The first documented mention of the town Messerich, Miezriche, was in the year 1066. In 1852 remains of Roman settlements were found thus proving that the place existed nearly one thousand years before it was first mentioned. In 1473 Messerich had 15 Feuerstellen, or houses which were lived in; in 1525 there were 12; in 1541 there were 14; and in 1624 there were only 5. The Thirty Years’ War (1618-1648), one of the deadliest conflicts in European history, and the Black Death, which repeatedly struck the Nimstal area in 1620-1633, were the cause for the decline in population. Today there are over 400 residents and 100 houses in Messerich.
On the map above Messerich is a bit south of Bitburg. The closest towns to Messerich are Masholder, Birtlingen, Oberstedem, and Bitburg. Echternach, Luxembourg, the town where I live, lies 17.5 km or 10 miles to the south.
Until the end of the 18th century, Messerich belonged to the Bitburg Provost District of the Duchy of Luxembourg.

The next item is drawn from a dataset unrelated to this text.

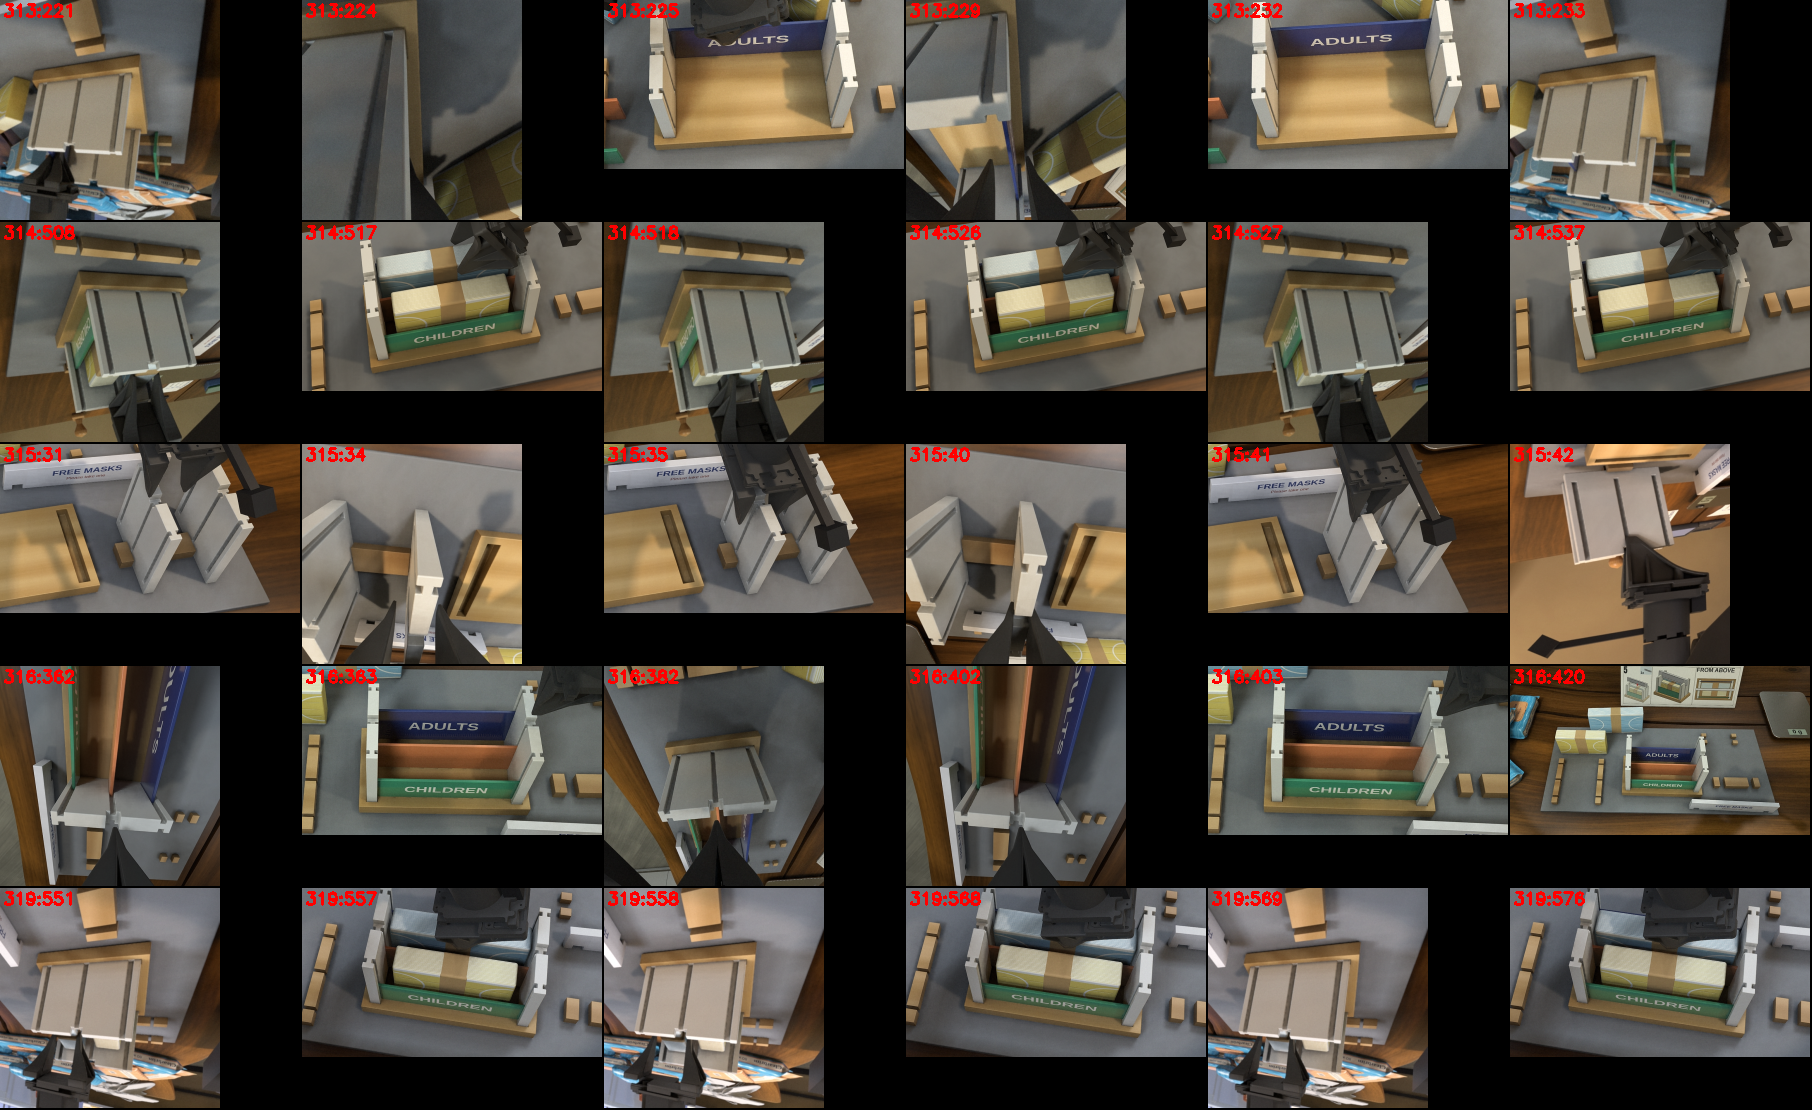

The borders of Luxembourg, before 1659, are seen above as black lines including areas of present-day France, Belgium, and Germany. The area where Messerich lies belonged to the Duchy of Luxembourg until the dark green area went to Prussia in 1815.
Although Messerich today lies in Germany, during the time my ancestors lived there it was part of the Duchy of Luxembourg. Now I am curious to find out which of my other “German” ancestors were actually Luxembourgers.
The entries from the Messerich FB have all been inputted and cited in my family tree. Schankweiler, Mettendorf, Neuerburg/Eifel, Mürlenbach, and Fliessem family books remain to be done. Hopefully I will have finished them by November 26th when it is once again my turn to be on library duty.